Parler muhtemelen Apple ve Google tarafından kendisine dayatılan şartları kabul etmek zorunda kalacak. Parler CEO’su John Matze “değerlerini koruyabileceklerine ve Apple’ı hızla mutlu edebileceklerine” inandığını söyledi. Parler’ın, Büyük Beşli’nin çıkardığı fermanla hizaya gelmeye zorlanması, internetin özgürlüğüne şimdiye kadarki en büyük darbeyi vurmuş olacak.

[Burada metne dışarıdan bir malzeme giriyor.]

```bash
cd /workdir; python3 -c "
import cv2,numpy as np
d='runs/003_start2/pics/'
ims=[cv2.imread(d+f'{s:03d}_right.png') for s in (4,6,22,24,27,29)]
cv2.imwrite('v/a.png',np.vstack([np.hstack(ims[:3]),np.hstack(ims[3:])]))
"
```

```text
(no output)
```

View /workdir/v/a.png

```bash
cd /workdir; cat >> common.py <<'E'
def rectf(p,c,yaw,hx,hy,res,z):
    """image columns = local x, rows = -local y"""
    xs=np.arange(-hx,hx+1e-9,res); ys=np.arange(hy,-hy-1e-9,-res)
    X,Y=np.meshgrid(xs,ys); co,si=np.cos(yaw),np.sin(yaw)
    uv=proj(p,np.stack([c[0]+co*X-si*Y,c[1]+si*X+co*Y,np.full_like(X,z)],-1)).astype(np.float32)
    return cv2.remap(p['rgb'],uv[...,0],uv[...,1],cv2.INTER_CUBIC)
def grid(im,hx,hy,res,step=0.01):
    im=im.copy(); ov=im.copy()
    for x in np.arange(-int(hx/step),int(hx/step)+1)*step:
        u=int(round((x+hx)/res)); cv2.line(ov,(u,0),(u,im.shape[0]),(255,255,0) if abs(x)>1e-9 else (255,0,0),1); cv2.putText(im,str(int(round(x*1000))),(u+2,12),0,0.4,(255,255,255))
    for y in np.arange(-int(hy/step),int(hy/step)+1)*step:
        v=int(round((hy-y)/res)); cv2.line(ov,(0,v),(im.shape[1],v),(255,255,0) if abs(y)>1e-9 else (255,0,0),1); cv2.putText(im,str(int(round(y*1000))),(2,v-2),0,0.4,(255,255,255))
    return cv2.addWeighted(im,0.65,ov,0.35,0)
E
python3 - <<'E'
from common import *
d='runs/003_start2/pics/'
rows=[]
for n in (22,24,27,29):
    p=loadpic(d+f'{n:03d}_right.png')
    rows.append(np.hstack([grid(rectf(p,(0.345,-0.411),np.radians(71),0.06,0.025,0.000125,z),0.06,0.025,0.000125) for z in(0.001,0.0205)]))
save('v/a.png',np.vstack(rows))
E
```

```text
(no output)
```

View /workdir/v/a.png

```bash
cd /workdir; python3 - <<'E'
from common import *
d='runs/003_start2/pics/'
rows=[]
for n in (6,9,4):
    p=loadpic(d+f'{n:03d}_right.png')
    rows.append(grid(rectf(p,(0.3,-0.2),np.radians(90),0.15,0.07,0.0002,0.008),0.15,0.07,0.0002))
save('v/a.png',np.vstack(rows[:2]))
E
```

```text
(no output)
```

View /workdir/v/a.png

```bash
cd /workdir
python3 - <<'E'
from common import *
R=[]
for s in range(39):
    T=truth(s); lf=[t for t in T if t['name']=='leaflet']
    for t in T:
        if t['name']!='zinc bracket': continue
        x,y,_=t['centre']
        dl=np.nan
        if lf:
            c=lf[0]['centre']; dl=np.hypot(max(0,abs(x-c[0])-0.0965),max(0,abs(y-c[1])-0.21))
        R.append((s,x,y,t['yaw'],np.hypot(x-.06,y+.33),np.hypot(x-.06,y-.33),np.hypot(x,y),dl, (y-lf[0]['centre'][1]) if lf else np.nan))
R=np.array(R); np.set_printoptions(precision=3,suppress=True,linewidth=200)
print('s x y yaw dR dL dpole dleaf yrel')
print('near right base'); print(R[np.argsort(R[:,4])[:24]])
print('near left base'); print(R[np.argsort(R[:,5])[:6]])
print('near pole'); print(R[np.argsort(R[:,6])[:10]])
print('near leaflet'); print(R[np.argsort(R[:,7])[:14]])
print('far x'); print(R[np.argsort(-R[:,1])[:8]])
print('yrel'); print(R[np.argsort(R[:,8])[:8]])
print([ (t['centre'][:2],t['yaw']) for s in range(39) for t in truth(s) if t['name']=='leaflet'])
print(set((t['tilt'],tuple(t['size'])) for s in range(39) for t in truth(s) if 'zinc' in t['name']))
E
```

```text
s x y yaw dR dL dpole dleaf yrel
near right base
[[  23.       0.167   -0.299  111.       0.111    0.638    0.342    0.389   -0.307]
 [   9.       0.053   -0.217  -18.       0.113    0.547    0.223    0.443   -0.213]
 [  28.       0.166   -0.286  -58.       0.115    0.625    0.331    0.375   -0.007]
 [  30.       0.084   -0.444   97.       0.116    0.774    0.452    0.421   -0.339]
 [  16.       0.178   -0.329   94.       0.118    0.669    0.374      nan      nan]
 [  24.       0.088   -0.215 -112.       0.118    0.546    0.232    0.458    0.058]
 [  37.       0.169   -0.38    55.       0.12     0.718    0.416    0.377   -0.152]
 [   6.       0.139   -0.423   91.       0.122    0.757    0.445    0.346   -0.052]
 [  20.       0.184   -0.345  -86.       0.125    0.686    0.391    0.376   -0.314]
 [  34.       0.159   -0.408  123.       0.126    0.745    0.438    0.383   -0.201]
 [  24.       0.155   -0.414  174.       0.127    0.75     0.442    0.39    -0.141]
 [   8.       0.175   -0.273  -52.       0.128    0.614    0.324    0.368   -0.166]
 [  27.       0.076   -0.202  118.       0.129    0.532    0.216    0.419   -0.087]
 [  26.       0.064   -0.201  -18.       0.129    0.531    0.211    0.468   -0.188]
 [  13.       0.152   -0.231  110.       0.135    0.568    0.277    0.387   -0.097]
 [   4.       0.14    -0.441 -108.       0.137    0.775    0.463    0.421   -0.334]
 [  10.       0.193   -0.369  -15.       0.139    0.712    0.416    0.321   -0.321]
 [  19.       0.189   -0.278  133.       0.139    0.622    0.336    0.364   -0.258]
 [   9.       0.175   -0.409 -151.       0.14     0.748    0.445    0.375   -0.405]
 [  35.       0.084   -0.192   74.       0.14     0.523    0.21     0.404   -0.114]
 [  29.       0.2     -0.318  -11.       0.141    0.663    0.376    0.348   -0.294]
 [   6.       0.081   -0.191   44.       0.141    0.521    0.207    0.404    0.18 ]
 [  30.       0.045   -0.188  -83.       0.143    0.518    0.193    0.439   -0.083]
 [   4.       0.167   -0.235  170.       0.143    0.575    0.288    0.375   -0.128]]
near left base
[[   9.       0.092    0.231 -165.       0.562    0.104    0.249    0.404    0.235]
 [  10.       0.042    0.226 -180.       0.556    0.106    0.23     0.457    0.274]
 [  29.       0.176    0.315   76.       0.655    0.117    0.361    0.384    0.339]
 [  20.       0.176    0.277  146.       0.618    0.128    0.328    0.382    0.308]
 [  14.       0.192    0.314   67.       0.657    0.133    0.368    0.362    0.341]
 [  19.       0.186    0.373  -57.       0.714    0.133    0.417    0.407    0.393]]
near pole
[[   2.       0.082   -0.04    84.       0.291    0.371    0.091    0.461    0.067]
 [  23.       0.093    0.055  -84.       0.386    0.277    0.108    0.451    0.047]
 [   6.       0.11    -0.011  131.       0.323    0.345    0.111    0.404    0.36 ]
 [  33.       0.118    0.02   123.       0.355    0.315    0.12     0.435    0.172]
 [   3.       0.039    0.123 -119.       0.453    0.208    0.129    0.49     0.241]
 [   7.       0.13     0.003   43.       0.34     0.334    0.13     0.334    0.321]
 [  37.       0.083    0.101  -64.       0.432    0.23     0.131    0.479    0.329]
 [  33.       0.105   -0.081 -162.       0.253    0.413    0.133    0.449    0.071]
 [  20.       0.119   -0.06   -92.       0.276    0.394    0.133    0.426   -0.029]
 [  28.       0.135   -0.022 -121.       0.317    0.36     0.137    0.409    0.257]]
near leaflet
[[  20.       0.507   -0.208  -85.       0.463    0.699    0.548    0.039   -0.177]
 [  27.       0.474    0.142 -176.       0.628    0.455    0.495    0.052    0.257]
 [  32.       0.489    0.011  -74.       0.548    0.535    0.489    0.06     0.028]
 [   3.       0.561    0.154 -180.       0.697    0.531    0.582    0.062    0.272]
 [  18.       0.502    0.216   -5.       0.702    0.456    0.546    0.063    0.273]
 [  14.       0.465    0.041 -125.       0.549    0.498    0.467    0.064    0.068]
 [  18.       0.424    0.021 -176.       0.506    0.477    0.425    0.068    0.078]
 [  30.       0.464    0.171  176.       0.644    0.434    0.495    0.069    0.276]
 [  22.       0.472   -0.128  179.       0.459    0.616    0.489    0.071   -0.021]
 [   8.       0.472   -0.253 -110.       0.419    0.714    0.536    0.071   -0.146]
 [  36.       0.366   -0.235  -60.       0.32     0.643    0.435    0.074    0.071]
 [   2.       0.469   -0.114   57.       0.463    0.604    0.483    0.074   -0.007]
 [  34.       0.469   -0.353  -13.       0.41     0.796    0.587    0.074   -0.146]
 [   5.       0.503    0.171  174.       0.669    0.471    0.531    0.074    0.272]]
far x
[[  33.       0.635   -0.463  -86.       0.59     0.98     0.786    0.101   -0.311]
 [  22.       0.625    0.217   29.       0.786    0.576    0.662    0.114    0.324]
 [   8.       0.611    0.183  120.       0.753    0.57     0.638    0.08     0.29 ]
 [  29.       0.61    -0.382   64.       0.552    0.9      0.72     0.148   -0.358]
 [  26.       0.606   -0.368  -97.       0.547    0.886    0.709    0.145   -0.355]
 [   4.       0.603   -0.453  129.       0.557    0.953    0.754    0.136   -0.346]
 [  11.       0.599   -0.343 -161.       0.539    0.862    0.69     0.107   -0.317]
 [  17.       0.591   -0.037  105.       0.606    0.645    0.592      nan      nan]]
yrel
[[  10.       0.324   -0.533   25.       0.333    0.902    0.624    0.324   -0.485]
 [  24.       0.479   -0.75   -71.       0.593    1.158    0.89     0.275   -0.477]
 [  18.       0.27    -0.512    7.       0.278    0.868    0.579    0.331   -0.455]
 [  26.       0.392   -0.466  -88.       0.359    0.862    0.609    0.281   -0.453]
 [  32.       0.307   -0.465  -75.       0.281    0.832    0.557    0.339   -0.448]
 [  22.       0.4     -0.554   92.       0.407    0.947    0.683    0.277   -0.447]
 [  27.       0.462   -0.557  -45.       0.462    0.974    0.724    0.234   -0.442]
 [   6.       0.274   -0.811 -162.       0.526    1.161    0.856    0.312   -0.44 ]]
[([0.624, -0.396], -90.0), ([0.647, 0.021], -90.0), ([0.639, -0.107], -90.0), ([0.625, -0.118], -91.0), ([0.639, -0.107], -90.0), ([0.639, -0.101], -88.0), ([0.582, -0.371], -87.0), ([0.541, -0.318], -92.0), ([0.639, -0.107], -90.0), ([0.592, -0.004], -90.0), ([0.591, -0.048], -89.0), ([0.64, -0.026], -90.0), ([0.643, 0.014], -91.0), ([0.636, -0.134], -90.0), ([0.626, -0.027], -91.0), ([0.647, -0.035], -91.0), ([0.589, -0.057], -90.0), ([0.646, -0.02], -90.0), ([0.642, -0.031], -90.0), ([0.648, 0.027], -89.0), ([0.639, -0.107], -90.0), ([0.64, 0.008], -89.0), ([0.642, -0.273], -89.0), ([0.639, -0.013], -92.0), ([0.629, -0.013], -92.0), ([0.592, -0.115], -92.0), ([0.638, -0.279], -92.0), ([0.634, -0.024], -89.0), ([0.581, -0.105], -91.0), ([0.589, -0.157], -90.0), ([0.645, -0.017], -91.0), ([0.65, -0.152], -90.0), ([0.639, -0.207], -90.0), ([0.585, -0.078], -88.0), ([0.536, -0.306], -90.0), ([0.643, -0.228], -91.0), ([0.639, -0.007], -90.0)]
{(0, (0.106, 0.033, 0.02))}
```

Büyük Beşli, çeşitliliği destekleme retoriğine rağmen, fikir çeşitliliğine açıkça karşı çıkıyor. Son olayların gösterdiği gibi, dijital dünyayı sadece Silikon Vadisi ve Hollywood’dakilerin inandıklarını özgürce ifade etme hakkına sahip olduğu tamamen homojen bir sistem haline getirmeyi amaçlıyorlar.
İnternette öne sürmek istediği her türlü görüşü ifade etme özgürlüğünü yeniden tesis etmek, gerçek demokratların karşı karşıya olduğu en önemli zorluklardan biri olacak.